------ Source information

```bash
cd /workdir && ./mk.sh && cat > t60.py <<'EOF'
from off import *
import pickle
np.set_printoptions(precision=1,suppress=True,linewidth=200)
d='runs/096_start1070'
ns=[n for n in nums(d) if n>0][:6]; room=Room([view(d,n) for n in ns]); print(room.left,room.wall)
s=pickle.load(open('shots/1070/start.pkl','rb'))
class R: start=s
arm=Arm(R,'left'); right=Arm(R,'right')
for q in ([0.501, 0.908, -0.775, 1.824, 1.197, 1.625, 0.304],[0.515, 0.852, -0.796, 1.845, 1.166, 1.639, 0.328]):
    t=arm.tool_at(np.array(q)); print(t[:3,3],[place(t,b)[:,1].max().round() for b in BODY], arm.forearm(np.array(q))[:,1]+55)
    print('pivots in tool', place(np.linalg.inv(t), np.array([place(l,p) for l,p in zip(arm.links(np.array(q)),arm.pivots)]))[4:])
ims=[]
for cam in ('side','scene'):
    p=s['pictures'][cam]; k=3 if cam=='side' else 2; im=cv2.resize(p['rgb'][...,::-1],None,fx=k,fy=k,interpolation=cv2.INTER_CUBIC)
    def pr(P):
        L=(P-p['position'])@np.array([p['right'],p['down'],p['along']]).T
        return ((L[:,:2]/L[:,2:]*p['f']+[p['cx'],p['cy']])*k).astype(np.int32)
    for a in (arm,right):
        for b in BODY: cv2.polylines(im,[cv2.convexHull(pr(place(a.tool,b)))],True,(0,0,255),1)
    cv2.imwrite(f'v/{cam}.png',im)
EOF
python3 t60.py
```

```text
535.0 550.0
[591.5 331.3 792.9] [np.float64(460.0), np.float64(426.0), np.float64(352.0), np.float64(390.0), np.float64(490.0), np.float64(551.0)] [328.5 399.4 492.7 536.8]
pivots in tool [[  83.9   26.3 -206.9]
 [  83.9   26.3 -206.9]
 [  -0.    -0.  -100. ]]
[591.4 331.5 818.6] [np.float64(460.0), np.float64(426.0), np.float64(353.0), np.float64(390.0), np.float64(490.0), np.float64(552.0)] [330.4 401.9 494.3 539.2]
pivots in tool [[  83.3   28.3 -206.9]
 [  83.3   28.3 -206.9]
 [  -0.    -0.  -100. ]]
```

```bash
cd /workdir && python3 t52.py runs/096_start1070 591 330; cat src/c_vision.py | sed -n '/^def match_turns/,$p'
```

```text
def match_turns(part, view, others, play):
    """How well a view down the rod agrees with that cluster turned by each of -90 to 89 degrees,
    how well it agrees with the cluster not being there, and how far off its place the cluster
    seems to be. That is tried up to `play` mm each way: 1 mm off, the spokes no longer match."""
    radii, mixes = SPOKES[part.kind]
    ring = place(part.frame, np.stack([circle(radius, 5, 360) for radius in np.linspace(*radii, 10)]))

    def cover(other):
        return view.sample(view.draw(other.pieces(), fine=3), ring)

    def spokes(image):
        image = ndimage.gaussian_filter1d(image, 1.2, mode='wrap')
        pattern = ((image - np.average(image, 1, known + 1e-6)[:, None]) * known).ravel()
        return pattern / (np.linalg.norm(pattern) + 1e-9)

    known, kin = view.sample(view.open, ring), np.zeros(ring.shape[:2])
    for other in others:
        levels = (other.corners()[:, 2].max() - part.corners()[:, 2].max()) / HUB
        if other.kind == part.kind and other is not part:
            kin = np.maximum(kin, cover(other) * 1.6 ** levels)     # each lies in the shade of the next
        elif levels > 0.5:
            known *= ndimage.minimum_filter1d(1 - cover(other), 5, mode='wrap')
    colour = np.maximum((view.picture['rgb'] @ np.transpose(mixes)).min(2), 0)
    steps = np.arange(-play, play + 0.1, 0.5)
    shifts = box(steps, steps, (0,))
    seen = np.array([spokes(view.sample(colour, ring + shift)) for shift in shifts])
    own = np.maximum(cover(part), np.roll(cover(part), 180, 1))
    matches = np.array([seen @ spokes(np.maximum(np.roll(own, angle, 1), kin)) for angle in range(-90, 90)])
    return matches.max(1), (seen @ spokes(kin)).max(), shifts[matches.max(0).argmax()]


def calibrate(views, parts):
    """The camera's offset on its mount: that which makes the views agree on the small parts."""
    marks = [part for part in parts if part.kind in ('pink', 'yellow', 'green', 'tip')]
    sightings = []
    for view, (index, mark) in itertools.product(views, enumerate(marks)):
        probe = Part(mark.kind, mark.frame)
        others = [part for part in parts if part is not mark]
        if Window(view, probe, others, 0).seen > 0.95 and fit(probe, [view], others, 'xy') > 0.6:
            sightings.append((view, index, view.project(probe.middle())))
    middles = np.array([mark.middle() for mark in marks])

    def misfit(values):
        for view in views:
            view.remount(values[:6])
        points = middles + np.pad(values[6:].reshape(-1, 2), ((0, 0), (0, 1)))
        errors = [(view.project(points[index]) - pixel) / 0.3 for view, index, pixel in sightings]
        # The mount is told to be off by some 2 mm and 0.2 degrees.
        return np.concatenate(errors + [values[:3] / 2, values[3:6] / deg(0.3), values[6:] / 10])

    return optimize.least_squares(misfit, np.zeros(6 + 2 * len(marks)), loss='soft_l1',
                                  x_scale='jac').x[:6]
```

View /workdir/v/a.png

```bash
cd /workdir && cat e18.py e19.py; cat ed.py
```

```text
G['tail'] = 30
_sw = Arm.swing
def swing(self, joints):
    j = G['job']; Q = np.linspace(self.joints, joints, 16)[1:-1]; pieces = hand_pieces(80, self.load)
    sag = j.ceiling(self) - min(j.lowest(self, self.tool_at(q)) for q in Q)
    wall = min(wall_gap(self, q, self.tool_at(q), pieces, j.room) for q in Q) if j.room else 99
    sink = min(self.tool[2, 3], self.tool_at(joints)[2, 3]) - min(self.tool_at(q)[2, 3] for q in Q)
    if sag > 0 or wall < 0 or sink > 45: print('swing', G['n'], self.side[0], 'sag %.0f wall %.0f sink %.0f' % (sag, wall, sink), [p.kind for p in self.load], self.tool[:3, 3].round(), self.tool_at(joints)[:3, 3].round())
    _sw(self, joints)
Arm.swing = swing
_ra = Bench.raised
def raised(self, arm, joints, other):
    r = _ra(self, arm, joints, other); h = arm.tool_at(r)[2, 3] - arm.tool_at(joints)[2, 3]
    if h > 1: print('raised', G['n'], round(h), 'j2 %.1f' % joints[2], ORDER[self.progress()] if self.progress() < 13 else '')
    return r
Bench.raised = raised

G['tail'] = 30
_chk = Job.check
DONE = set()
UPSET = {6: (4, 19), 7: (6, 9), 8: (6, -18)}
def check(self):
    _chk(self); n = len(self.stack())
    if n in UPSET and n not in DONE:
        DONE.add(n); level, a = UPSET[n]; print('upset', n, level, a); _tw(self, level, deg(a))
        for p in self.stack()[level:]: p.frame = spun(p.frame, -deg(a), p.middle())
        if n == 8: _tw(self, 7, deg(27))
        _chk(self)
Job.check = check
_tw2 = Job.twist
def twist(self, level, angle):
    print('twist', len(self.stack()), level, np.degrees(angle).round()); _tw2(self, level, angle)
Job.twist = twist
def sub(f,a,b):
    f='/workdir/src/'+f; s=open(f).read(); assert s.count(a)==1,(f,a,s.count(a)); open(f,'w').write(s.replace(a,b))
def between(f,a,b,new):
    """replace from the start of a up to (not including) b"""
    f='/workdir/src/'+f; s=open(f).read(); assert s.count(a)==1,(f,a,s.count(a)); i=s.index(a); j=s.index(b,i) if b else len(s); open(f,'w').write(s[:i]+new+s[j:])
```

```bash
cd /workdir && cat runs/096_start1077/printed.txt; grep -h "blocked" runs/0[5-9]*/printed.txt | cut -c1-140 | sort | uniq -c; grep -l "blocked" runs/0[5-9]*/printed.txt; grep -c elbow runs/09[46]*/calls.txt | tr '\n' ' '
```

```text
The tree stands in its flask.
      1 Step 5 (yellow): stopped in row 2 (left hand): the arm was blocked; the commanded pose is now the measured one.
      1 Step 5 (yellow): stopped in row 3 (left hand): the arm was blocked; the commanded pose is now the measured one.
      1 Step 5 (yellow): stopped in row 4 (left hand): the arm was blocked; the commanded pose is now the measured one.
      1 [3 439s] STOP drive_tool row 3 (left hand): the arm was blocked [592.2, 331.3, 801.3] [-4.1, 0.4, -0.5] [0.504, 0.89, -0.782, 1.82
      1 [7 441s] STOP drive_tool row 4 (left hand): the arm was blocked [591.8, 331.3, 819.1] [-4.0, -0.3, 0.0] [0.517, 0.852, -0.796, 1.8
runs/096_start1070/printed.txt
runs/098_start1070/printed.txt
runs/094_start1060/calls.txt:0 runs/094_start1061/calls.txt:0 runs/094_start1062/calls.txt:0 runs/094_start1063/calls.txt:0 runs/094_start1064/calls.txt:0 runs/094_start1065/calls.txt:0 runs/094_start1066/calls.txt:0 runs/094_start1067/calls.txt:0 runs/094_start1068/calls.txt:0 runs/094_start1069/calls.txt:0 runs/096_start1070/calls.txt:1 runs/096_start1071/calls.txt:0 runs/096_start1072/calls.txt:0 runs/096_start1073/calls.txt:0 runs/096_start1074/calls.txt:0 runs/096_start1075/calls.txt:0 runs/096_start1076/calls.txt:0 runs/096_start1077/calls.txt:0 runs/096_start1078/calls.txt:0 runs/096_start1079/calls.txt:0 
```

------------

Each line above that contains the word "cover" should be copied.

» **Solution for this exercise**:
    def cover(other):
            kin = np.maximum(kin, cover(other) * 1.6 ** levels)     # each lies in the shade of the next
            known *= ndimage.minimum_filter1d(1 - cover(other), 5, mode='wrap')
    own = np.maximum(cover(part), np.roll(cover(part), 180, 1))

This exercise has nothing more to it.